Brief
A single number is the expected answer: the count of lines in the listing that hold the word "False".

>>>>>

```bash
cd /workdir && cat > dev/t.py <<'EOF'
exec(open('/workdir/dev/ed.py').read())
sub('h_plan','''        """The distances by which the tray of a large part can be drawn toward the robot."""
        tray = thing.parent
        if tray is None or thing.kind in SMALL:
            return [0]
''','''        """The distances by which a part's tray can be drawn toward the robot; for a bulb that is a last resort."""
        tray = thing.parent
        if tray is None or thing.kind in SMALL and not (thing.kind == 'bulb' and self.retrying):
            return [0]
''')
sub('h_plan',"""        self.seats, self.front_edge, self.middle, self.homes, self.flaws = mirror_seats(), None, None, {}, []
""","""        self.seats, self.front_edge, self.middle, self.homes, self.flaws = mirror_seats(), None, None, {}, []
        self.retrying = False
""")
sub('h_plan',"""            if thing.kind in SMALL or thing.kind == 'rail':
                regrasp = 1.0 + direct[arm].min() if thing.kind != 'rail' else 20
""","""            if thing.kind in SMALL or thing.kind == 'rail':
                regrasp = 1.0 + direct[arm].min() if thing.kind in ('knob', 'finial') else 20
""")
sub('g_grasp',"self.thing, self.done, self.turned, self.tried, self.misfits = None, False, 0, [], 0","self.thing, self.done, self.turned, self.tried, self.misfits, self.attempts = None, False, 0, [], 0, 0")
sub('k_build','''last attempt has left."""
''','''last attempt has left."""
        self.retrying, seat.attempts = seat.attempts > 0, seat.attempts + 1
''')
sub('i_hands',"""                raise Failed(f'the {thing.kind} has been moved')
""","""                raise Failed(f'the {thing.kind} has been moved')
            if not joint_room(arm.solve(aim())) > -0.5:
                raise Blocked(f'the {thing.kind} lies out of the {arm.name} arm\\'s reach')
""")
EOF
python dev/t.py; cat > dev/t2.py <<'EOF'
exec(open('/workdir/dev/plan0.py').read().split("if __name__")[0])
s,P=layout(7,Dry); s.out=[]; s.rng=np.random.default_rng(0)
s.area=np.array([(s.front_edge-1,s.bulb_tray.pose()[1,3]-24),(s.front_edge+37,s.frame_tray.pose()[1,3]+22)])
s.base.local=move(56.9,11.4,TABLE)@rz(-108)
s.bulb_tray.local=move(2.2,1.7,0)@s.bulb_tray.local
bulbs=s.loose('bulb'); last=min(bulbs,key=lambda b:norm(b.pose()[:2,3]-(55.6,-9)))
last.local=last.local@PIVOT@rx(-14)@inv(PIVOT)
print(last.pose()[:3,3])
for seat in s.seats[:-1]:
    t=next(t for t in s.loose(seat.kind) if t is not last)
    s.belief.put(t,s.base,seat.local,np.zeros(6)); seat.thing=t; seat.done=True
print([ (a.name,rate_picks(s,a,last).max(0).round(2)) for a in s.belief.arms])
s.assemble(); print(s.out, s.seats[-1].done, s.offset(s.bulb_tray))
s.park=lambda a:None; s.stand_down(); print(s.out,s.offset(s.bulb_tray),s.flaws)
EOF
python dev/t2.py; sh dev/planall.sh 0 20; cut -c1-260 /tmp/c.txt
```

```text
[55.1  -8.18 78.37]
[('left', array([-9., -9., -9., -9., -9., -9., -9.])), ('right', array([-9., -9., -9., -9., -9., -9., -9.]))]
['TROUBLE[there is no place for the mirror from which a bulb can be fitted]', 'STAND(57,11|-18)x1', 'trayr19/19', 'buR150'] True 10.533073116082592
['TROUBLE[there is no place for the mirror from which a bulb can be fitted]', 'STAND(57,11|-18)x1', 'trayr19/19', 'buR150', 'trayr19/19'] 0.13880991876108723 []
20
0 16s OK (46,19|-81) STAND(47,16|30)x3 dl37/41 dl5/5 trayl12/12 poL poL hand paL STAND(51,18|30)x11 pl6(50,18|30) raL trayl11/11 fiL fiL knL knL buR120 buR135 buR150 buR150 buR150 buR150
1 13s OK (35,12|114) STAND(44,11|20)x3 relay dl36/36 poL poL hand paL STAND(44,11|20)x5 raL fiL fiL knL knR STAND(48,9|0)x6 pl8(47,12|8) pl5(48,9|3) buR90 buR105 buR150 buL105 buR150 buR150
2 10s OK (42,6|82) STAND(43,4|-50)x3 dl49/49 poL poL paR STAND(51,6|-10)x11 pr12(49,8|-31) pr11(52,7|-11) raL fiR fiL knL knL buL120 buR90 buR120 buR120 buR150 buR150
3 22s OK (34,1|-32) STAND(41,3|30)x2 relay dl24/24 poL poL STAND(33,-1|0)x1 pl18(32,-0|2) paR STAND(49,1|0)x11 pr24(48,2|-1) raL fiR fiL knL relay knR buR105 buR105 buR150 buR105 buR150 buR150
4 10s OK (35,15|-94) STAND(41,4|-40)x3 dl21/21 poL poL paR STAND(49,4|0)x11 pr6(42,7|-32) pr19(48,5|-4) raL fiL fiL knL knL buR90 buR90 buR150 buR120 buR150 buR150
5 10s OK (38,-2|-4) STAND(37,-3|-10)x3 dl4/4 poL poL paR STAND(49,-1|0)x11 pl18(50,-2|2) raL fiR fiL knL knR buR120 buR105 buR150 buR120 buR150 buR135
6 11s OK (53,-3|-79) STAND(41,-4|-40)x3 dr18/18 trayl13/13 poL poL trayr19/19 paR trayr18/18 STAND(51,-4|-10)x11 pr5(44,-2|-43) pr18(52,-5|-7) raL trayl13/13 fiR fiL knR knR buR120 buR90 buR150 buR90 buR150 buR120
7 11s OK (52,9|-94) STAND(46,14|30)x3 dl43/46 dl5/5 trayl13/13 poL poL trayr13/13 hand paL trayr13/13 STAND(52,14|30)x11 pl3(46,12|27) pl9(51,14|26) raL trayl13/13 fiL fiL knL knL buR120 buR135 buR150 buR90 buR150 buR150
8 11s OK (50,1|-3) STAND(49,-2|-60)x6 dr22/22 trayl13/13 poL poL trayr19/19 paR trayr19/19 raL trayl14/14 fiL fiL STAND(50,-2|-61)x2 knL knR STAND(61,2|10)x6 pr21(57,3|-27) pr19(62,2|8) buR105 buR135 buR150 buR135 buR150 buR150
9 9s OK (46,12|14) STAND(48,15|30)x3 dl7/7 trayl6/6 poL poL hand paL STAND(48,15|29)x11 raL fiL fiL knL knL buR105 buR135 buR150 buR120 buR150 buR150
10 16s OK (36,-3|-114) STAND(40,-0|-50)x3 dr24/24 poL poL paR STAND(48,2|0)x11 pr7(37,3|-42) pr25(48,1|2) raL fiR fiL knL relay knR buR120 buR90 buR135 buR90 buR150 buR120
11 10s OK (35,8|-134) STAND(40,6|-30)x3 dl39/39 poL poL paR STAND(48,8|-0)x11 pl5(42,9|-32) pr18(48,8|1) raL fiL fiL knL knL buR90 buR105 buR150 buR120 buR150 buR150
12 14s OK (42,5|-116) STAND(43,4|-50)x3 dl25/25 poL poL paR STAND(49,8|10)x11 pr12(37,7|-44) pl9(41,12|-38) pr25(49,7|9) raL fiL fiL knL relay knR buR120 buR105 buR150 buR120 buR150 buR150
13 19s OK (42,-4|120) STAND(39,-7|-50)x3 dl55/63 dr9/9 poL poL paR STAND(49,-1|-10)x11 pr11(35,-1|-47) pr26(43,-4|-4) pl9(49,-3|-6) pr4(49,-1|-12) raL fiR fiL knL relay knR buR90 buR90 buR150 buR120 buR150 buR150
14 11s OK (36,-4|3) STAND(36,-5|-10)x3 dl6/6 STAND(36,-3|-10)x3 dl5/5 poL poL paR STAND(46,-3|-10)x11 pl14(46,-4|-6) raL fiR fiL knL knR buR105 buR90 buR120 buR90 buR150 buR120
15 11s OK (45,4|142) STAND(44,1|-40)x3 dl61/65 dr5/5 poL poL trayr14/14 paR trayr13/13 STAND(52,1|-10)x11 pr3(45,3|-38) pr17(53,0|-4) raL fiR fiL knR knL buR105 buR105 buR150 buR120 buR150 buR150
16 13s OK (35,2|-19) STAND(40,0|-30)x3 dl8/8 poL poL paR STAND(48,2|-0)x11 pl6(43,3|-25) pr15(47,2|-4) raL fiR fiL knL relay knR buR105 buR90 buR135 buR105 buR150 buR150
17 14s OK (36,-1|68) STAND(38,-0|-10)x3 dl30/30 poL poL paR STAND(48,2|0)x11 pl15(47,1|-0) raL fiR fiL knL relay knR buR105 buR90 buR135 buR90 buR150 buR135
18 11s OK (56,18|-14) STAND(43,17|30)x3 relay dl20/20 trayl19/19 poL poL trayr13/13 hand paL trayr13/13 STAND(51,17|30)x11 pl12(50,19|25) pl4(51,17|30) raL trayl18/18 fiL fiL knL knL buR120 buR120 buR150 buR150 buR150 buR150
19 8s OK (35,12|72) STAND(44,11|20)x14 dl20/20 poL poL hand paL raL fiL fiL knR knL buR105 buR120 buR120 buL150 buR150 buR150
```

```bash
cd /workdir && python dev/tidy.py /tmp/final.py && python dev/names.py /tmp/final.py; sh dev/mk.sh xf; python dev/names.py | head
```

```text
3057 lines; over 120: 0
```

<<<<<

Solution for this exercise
2